How Electronic Noses Find Emerald Ash Borers

Sarah Farmer
Southern Research Station
July 31st, 2020 at 6:57AM
A picture of a n-nose research tool that looks somewhat like a bread-maker.
Wilson used a dual technology e-nose system for the laboratory component of the study. Although it might look like a bread-maker, the device is an incredibly powerful research tool. (Photo Credit: Dan Wilson, USDA Forest Service)

Electronic noses, specialized machines that can be hand-held devices or for laboratory use, can detect emerald ash borer larvae while ash trees are still alive and before signs of insect infestations appear--as USDA Forest Service research shows.

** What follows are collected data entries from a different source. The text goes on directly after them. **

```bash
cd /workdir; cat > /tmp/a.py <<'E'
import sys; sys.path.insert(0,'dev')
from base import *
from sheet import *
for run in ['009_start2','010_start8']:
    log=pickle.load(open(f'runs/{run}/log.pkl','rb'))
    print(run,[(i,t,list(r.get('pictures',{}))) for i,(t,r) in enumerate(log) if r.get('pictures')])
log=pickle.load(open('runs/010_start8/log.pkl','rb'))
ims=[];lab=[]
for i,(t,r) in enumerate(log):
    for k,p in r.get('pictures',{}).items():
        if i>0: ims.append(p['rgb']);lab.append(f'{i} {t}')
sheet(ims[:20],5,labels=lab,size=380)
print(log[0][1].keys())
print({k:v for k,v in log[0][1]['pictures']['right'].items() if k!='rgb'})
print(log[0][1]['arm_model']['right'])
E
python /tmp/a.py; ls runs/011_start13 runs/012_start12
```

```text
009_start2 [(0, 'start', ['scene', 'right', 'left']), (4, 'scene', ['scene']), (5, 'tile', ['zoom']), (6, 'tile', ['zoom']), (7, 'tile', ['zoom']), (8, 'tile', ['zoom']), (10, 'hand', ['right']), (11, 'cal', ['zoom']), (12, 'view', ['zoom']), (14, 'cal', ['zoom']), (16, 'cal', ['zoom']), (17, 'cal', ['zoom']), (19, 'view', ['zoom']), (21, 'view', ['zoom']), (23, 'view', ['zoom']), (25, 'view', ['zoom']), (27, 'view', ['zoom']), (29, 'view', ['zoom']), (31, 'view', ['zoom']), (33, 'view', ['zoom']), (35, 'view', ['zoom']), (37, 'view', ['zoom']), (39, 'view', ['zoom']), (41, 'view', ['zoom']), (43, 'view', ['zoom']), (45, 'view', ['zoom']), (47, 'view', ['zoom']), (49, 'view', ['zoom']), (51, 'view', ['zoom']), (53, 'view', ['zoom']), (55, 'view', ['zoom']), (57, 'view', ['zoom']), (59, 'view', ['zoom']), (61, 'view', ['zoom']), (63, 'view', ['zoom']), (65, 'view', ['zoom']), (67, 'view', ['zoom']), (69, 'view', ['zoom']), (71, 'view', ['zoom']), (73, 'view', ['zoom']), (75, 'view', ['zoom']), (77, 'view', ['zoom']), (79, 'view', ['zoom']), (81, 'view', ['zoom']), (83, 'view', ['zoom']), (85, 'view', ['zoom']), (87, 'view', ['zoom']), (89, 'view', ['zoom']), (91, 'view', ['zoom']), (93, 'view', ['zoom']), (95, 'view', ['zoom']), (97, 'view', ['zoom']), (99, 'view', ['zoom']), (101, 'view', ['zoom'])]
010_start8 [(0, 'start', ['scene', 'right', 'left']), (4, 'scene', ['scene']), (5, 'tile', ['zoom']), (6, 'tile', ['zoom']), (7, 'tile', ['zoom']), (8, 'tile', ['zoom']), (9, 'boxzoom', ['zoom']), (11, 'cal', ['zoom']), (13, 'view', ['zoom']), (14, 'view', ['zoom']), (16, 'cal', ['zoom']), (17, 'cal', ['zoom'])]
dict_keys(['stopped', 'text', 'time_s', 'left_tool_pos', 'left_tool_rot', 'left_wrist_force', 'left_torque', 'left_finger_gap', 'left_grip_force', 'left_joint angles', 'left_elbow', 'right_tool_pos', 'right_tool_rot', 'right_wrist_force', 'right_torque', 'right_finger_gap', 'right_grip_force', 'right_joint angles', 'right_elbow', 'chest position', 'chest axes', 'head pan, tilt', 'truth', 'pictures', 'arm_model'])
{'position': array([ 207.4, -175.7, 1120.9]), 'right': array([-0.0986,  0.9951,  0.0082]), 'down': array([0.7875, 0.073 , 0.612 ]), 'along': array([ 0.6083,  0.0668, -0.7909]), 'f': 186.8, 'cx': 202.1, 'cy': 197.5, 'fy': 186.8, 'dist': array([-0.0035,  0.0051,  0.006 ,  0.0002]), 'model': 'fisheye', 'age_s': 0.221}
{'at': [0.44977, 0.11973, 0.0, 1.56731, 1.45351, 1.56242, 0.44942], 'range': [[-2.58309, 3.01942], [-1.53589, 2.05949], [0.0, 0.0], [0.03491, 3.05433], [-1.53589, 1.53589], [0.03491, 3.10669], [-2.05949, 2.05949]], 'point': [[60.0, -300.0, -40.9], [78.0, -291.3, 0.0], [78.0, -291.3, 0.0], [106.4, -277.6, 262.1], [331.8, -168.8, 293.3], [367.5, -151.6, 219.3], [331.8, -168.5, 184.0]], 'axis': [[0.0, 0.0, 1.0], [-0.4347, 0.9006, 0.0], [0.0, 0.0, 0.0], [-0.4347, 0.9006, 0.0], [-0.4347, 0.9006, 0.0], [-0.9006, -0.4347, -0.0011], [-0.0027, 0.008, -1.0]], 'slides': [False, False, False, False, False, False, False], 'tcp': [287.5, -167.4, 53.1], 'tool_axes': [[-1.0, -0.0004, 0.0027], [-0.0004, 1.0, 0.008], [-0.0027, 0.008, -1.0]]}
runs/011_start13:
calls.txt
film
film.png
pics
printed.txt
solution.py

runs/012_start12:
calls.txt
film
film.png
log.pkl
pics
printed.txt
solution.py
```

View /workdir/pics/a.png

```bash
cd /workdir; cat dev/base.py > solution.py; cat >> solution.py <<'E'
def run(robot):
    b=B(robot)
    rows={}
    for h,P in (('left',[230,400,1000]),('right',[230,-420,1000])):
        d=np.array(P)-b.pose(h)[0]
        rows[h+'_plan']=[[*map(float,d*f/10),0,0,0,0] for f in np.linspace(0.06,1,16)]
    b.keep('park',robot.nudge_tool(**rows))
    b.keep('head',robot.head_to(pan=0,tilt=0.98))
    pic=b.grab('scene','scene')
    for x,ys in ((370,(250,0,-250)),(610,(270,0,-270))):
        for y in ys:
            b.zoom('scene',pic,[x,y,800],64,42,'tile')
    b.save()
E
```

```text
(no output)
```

“E-noses can detect emerald ash borer infestations early, when control treatments are most effective,” says Forest Service scientist Dan Wilson. “The e-nose technique would also be very useful in quarantine efforts.” Wilson led a study on the subject, which was published in the journal Biosensors.

Over the past 25 years, the emerald ash borer or EAB has killed at least tens of millions of ash trees in the U.S., attacking all species of ash, including white ash, green ash, and black ash.

Infested trees are stressed – branches die, bark splits, and epicormic branches sprout. On the tree-rating scale that Wilson and his team used, these stress signals would put a tree in a decline class of 3 or 4. The scale ends at class 5, when the tree is dead.

Long before stress is visible, the tree’s smellprint is profoundly altered. Smellprints are distinctive e-nose response patterns to volatile organic compounds or VOCs.

A picture of an urban area with many trees lining both sides of a street with many houses on both sides.
Emerald ash borers have killed billions of ash trees. Since 2009, municipalities and homeowners in the U.S. have spent more than $10 billion to treat or replace 45 percent of the ash trees in urban areas. (Photo Credit: T. David Syndor, Ohio State University, courtesy of Bugwood.org).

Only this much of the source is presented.